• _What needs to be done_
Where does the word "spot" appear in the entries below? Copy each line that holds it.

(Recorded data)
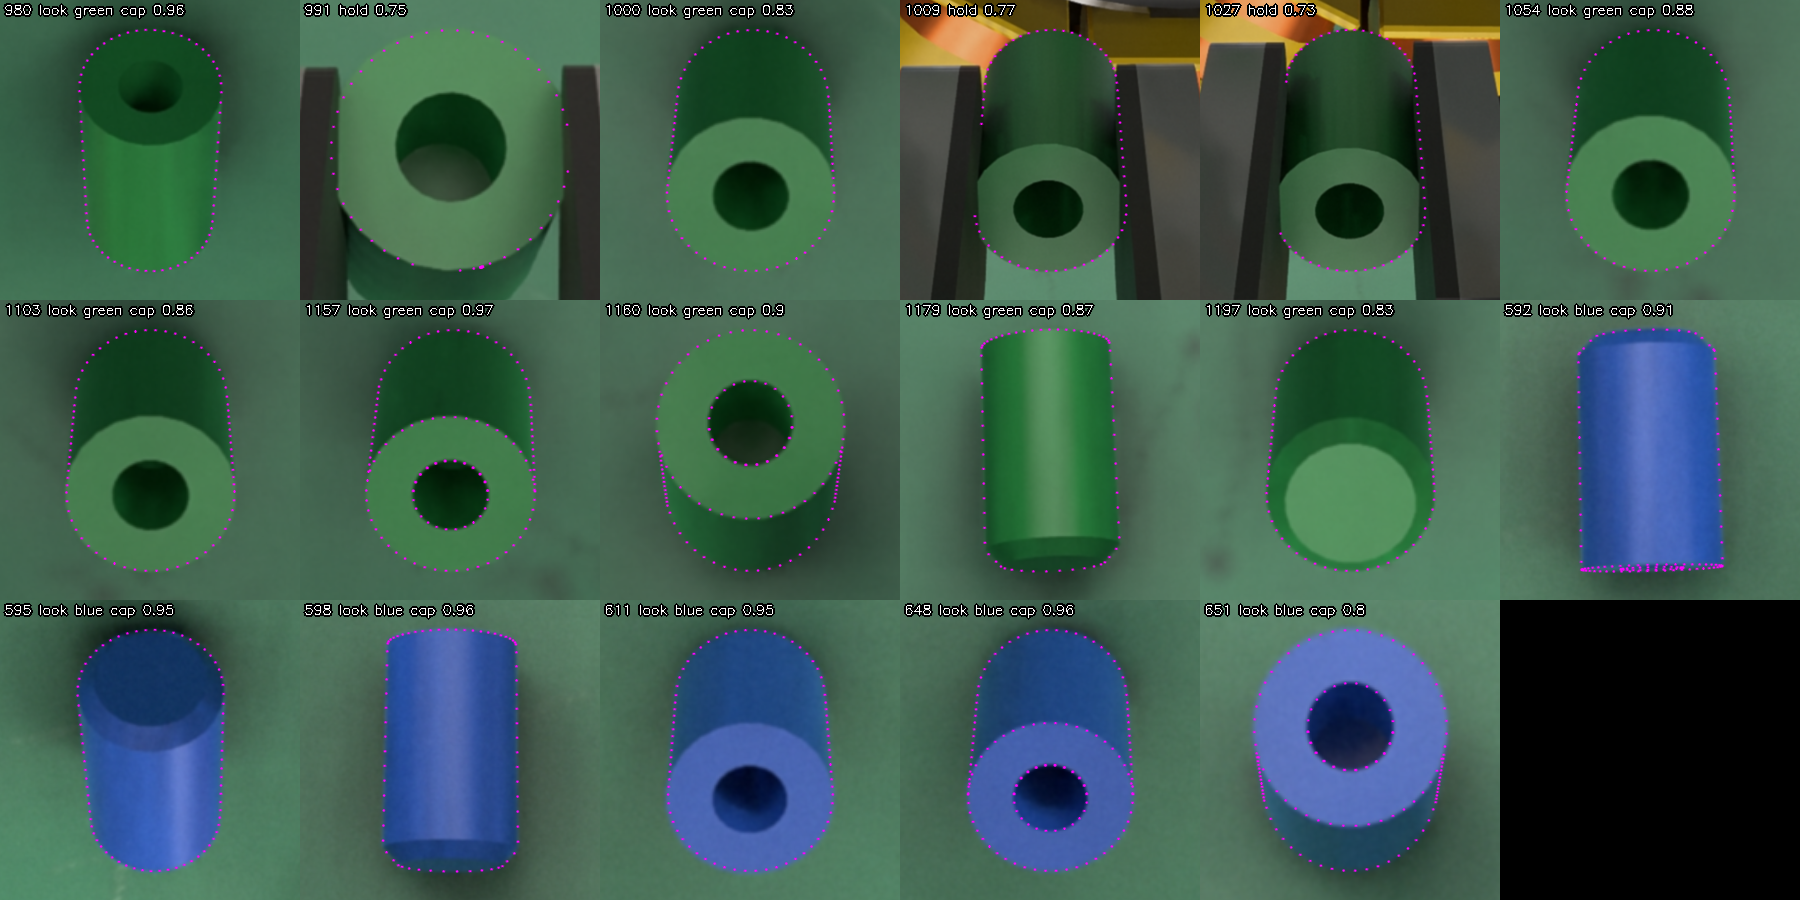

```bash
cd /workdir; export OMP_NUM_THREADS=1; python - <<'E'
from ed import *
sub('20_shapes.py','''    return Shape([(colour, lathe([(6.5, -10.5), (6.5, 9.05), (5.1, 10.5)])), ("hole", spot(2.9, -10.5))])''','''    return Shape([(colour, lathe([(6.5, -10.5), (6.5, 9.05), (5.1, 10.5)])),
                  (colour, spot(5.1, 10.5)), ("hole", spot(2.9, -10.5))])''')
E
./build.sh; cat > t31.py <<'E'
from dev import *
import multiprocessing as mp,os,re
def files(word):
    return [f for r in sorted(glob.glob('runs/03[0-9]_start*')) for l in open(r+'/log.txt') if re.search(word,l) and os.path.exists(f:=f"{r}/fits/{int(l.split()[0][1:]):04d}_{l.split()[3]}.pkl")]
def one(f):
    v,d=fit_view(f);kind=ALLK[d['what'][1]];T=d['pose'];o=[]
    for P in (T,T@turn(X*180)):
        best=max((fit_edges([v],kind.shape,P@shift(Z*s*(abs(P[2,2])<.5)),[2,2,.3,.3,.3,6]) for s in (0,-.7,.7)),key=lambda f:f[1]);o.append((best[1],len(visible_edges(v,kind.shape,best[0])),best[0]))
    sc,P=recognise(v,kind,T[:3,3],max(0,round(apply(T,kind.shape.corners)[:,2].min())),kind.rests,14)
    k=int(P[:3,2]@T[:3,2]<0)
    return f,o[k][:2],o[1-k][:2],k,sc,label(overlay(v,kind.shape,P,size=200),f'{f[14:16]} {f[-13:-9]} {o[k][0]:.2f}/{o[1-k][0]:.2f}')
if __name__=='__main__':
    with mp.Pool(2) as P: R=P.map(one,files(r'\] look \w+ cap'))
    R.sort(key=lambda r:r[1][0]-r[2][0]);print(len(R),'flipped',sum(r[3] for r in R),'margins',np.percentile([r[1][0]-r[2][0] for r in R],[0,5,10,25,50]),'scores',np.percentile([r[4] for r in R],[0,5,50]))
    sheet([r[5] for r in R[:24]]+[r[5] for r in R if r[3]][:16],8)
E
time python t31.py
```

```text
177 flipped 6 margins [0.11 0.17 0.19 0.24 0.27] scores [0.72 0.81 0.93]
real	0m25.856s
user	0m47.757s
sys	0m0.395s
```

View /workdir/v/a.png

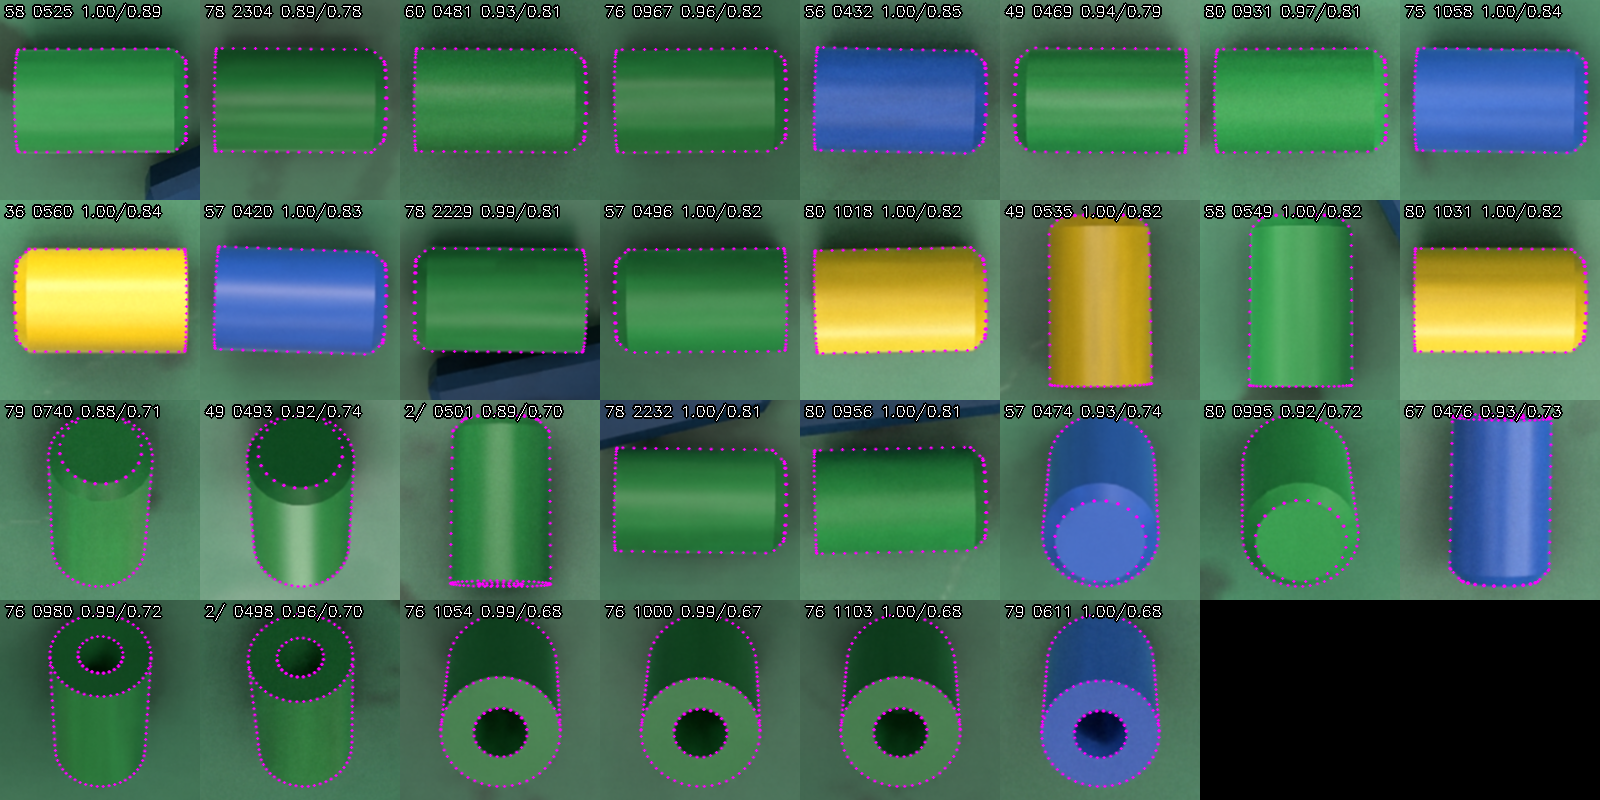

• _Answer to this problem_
sub('20_shapes.py','''    return Shape([(colour, lathe([(6.5, -10.5), (6.5, 9.05), (5.1, 10.5)])), ("hole", spot(2.9, -10.5))])''','''    return Shape([(colour, lathe([(6.5, -10.5), (6.5, 9.05), (5.1, 10.5)])),
                  (colour, spot(5.1, 10.5)), ("hole", spot(2.9, -10.5))])''')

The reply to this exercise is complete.